I am no scholar. I always feel embarrassed when I am called “an expert in Clare” by my brothers. Yet I also feel honoured. After all, I only have a diploma in Franciscan Studies and Spirituality from the Franciscan Study Centre in Kent, England. Ironically though that is what set me on my journey to Clare of Assisi – to understand, discover, and weave her feminine side into my Franciscan inspiration and life.

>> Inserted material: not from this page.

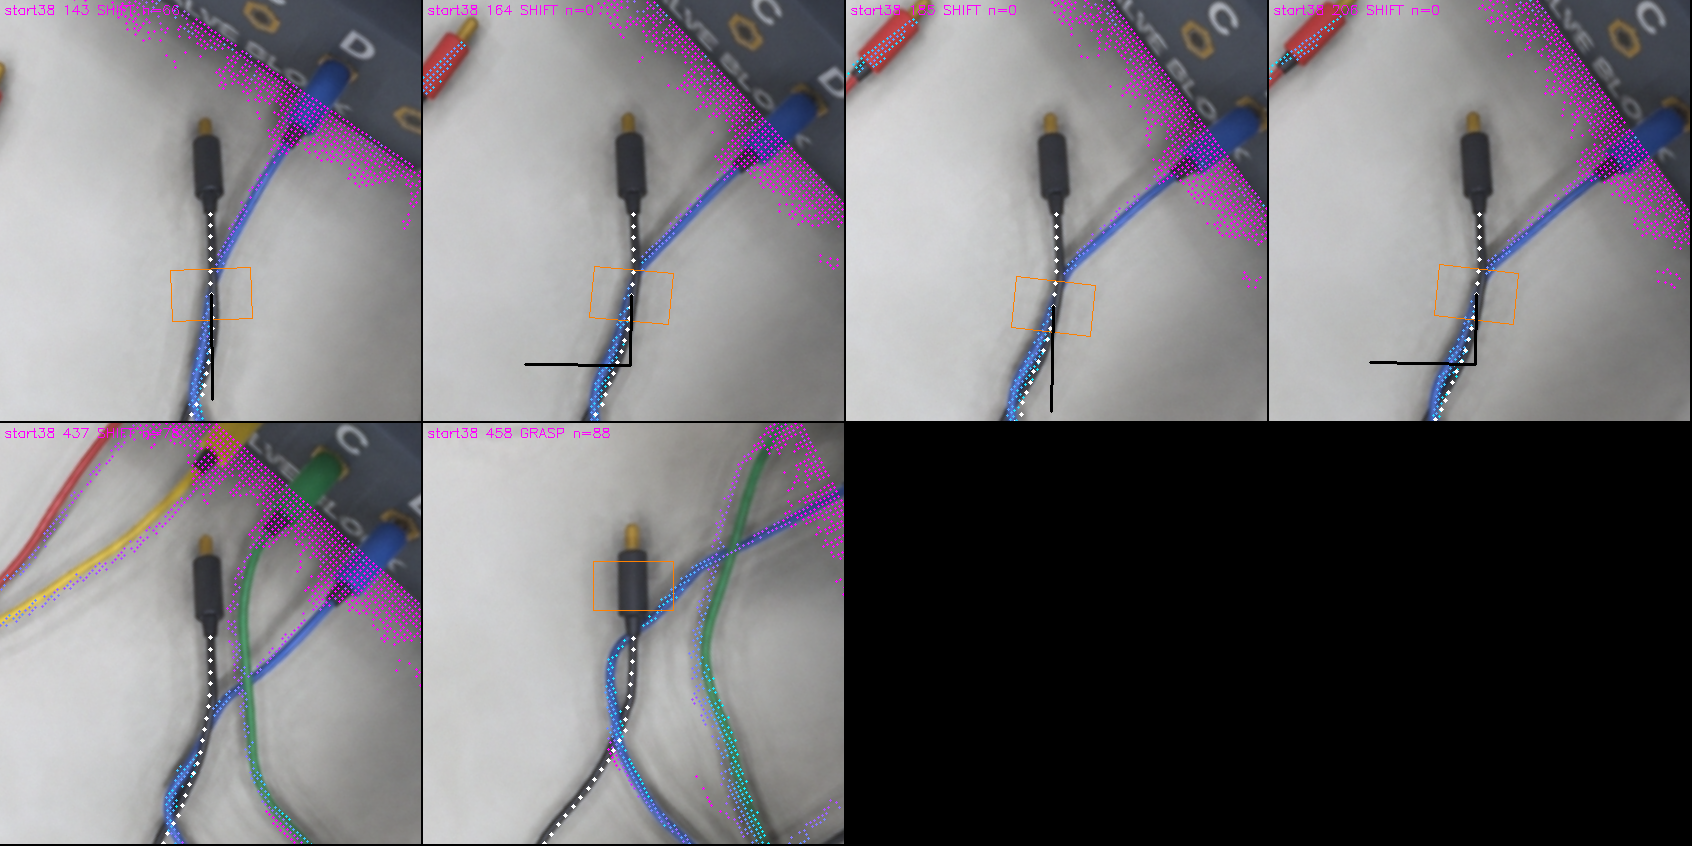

Clare’s tapestry of Franciscan Spirituality is manifested in her Letters to Agnes of Prague, and I have woven her Mirror Spirituality and Meditation on the San Damiano Crucifix into my Franciscan Spiritual Living Approach. I endeavour to be as Clare encouraged – “Be filled with a remarkable happiness and a spiritual joy!” (1 Letter to Agnes of Prague).
In her Mirror Spirituality, Clare points to the Cross as the Mirror. Gazing at it, considering it, contemplating it, and listening to it let her not only see herself and Christ, but also become the imitation of that relationship reflected in and through the Mirror. Clare evokes this in her Testament to her sisters “to be models and mirrors for others may behold themselves in us”, and this has become a constant reminder of my intimacy with Christ in the Mirror. I am to be a Mirror inspiring those who gaze, consider, and contemplate it become mirrors themselves.
Clare’s intuitive Meditation (4 Letter to Agnes of Prague) on the San Damiano Crucifix combines elements of Lectio Divina and Visio Divina. Just as Francis heard the San Damiano Crucifix speak to him, in her Meditation, Clare is led (leading me) on a journey into the labyrinth of the Crucifix. She begins by reflecting on God’s vulnerability and poverty (my own vulnerability), moves to God’s charity and embrace (God accepts me), then into the depth of God’s love and Self-Giving (God graces me), until finally she is given a contemplative assurance that God is always embracing her (and with me), and calling her “to rebuild”, just as He called Francis.